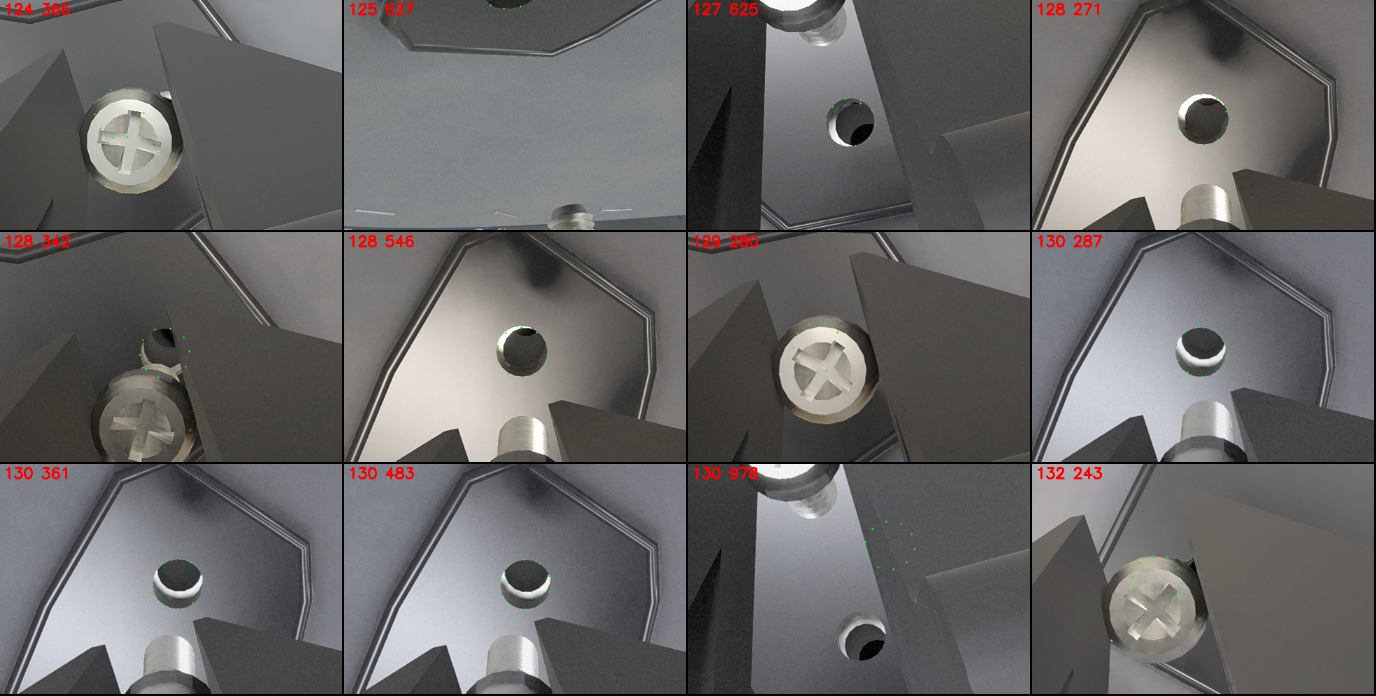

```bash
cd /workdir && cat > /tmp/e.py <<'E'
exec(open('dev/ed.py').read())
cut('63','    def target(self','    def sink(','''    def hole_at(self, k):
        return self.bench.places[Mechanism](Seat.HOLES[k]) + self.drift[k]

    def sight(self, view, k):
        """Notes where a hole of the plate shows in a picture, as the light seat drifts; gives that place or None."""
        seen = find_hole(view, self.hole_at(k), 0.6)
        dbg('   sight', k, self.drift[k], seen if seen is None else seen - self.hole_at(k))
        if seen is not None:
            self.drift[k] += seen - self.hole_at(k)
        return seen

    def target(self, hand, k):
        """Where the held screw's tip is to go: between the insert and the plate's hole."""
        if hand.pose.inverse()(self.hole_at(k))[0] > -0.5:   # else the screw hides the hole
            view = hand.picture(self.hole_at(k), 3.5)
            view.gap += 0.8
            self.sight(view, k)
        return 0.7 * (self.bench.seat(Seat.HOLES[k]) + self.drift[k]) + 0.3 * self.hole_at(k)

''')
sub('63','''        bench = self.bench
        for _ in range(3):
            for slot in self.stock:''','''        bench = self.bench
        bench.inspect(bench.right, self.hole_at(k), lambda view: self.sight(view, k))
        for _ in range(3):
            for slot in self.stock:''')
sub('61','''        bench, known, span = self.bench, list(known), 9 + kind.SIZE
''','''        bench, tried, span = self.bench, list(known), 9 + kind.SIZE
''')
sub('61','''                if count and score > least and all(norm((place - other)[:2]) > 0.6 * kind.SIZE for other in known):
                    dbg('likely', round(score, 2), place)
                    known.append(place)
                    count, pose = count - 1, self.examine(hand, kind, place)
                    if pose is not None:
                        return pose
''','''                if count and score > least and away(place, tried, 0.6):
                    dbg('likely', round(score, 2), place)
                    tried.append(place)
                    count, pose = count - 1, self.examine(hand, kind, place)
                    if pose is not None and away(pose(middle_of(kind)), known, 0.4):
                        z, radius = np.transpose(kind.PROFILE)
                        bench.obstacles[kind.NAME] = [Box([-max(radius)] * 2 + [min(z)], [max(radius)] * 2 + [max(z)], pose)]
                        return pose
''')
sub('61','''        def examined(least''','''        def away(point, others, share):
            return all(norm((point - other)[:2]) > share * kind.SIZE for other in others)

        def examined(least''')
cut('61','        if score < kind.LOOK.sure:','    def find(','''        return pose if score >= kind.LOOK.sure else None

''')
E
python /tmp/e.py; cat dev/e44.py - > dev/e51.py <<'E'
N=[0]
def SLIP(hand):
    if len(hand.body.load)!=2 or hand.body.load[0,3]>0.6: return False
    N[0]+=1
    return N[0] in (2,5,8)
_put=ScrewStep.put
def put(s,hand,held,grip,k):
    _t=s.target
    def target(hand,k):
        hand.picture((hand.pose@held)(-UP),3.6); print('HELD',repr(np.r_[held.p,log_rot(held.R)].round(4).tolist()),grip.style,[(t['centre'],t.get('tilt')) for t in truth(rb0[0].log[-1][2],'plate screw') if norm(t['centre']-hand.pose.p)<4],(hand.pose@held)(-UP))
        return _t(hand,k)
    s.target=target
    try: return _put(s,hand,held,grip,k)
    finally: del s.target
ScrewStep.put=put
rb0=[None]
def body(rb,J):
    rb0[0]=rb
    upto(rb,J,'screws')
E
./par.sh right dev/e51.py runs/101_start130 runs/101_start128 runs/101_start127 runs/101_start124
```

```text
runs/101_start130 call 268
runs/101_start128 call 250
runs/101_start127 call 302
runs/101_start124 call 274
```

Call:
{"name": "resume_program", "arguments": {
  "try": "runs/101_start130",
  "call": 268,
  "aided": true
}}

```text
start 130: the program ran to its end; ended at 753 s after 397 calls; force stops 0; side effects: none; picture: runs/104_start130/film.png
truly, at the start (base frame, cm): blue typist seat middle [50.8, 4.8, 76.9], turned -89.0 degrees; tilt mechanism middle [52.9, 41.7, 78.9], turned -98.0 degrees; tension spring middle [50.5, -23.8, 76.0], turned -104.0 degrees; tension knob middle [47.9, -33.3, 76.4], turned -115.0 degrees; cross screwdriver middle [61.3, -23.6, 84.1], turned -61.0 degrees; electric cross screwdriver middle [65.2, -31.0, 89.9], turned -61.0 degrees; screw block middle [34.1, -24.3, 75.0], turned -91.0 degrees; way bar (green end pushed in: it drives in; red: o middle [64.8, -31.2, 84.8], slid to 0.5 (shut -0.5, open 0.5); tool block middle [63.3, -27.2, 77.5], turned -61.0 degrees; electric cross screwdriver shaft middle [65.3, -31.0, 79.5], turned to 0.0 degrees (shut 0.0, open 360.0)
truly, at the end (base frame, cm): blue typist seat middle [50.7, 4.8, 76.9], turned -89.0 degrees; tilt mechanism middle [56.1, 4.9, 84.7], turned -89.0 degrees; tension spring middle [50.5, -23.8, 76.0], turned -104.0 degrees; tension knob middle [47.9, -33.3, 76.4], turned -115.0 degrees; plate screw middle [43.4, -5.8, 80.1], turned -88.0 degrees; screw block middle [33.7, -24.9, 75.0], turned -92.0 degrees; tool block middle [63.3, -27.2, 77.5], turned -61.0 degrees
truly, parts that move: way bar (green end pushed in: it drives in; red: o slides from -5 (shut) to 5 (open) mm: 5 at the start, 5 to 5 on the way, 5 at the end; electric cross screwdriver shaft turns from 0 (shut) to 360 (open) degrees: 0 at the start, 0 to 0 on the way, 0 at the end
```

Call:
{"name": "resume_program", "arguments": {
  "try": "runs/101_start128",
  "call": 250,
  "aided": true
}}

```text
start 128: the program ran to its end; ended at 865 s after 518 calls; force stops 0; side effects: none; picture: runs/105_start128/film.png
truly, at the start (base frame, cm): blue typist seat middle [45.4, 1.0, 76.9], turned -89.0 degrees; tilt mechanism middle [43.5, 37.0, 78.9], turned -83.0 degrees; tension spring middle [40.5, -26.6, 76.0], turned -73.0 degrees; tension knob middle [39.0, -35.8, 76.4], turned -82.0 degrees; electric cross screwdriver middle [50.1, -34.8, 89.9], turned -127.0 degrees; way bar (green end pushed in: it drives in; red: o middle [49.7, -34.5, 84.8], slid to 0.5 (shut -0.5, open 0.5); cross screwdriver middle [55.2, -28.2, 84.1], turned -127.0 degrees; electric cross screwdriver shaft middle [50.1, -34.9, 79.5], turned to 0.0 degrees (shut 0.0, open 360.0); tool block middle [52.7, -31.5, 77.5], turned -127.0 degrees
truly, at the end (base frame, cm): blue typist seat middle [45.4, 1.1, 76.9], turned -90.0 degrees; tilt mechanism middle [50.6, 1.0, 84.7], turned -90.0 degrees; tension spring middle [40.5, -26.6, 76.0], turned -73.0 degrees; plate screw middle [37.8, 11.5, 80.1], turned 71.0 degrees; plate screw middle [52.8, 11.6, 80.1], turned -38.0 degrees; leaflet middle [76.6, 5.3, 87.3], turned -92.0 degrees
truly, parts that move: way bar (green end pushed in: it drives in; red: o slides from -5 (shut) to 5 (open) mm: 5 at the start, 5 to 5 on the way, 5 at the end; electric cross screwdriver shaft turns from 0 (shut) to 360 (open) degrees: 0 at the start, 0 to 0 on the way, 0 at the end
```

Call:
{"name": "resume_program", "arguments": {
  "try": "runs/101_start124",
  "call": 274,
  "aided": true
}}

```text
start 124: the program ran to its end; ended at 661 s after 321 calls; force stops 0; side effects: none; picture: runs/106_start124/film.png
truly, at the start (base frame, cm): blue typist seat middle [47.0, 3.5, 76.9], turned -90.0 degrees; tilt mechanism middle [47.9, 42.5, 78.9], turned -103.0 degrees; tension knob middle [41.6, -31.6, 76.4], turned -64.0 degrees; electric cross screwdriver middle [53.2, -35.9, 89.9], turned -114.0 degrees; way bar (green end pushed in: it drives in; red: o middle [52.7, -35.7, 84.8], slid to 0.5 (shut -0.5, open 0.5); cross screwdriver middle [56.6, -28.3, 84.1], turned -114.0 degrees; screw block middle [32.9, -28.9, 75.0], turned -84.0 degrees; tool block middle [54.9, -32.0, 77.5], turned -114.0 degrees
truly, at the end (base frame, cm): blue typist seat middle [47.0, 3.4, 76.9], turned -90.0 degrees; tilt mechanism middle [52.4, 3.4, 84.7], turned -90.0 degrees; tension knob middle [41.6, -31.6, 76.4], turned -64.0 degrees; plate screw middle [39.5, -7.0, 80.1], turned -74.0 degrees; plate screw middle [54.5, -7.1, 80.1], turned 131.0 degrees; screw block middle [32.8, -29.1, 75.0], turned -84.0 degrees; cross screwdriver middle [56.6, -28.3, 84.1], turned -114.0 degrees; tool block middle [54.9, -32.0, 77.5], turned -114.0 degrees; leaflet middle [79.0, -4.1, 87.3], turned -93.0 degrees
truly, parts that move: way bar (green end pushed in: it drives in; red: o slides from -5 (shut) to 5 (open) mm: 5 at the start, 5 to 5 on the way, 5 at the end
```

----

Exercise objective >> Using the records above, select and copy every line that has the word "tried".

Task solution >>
''','''        bench, tried, span = self.bench, list(known), 9 + kind.SIZE
''','''                if count and score > least and away(place, tried, 0.6):
                    tried.append(place)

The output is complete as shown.